Un homme dehors, assis
Colle-colle (faire ou ne pas faire la)

Catherine

à relire au matin pas le temps, damnaide. Ce soir, alors ?

enfin maintenant (01/12/07 9h25)

Champ-de-Mars, 10 juin 2000

Pour de sombres raisons de sécurité nous avions dû gagner le périmètre protégé bien avant le concert. C'était le début d'une après-midi plutôt grise mais pas froide d'un printemps parisien.

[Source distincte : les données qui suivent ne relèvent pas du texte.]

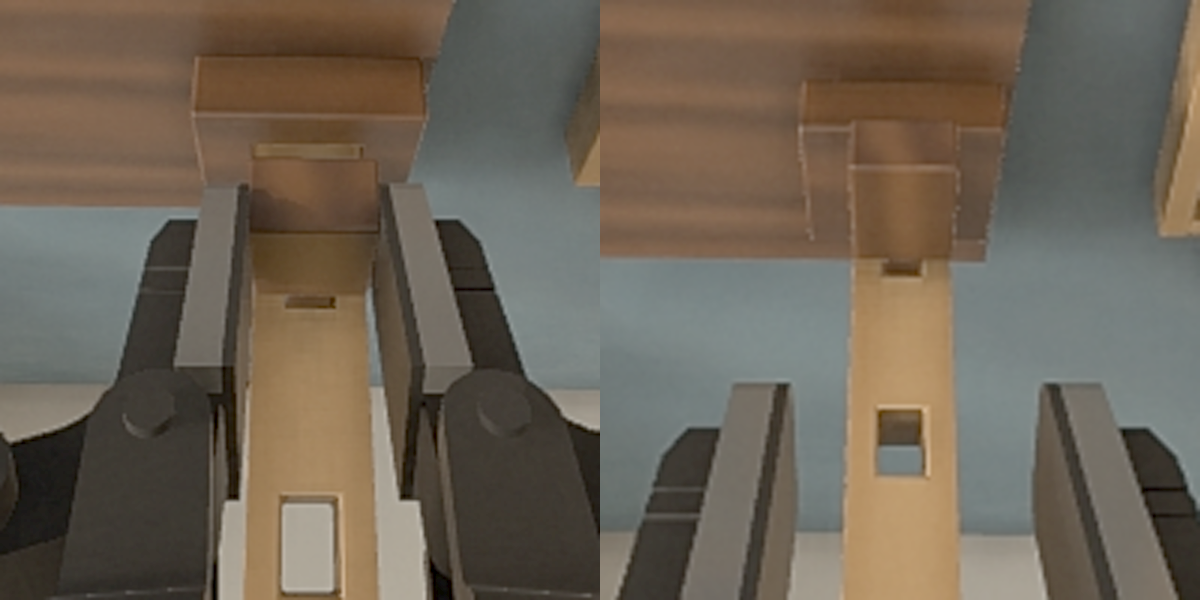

Certain(e)s choristes se préparaient avec fébrilité. Je ne comptais enfiler que le minimum vital de maquillage avant le moment décisif. Je savais que je ne serais qu'une silhouette noire au visage blanc, un tout petit point vu de loin et pas celui sur lequel s'apesantirait les gros plans. A quoi bon jouer à jouer les stars ? Nous étions là en soutien, je voulais juste observer, apprendre, ressentir, oublier l'usine et ses tracas mesquins, me sentir à ma place, pour une fois. Qu'on se le dise, une scène est un bon endroit où être quand on ne sait pas quoi faire de soi.

A l'époque je n'avais pas encore croisé l'écriture, mais connaissais déjà qui m'y conduirait et me sentant sauvage et bloquée, prenait sagement son temps avant de m'y pousser.

Je l'ignorais ; je cherchais. Je me cherchais. Je cherchais en chantant.

Ce n'était pas une mauvaise idée.

La tête dans les livres, je l'avais cependant déjà. Aussi, alors que nous patientions dans une zone fermée du champs de Mars tout au pied de la Tour, je lus à haute voix pour une de mes amies choriste, une des nouvelles du K (1) et qui concernait de l'édifice la construction ; l'édifiante histoire d'André Lejeune (2), ouvrier.  Ça me faisait bizarre de le lire en français mais c'était pour elle et pour l'ambiance parfaite.

Justement une femme tranquillement s'approchait. Je m'efforçais de rester allongée afin de garder autant de forces que possible pour le concert du soir. La station debout et les longues attentes en coulisse sont du choriste l'essentiel du travail.

Seulement pour elle, je m'étais levée.

Elle aussi elle patientait, ayant joué le jeu comme les artistes intérimaires d'arriver à l'heure requise. Nous avions un peu causé, ce genre de conversation qui m'arrive souvent quand je me sens à l'aise avec les gens et que tout se passe comme si on se connaissait depuis longtemps alors que non. C'était un mélange de proximité naturelle teintée de ma part d'une grande admiration mais que je tenais en respect afin qu'elle ne vienne pas gâter ce moment partagé.

Hélas d'autres camarades sont arrivés et se sont comportés en purs admirateurs, un peu béats, un peu lourds. De bonne grâce, elle avait accepté de poser pour quelques photos et dédicacer certains badges d'accès. C'en était fini de notre conversation normale.

J'avais regretté, après coup, de ne pas lui avoir formulé ma reconnaissance pour quelques bons moments de ma jeunesse que son travail musical avait accompagnés et peut-être, qui sait, favorisés. Je n'avais alors pas encore appris à dire C'est trop bien.

- C'était trop bien votre musique pendant mes années étudiantes. On dansait, on s'aimait, et c'était un peu grâce à vous.

Je n'ai rien dit de ça. Mais parlé d'autres choses. De Buzzatti, d'ailleurs, je crois. Et n'ai pas osé demandé, moi si peu au fait des derniers développements de leur relation (3), Et Fred, ça va ?

Et les Rita, vous reviendrez ?

Catherine Ringer s'en est retournée dans sa vie, nous dans la nôtre.

Le concert fut réussi. Nous ne nous sommes pas recroisées depuis. Ce soir je pense à elle. A lui aussi.

Sans parvenir à vraiment saisir que c'est désormais fini ; pour toujours et à jamais.

    

(1) "Le K" de Dino Buzzatti ("Il colombre" en V.O. )

(2) je crois bien que c'est son nom en italien comme en français

(3) Ni des premiers d'ailleurs. Sauf des amis je suis toujours plus au courant des oeuvres que des vies. C'est bien ainsi.

 

petit rajout du 30/11/07 : par un étrange phénomène de contemporanéo-capillarité, voilà que depuis l'annonce du décès de Fred Chichin j'ai en tête sans arrêt ... des airs de Téléphone.

Je me demandais si j'étais la seule à être sujette à ce trouble étrange échange.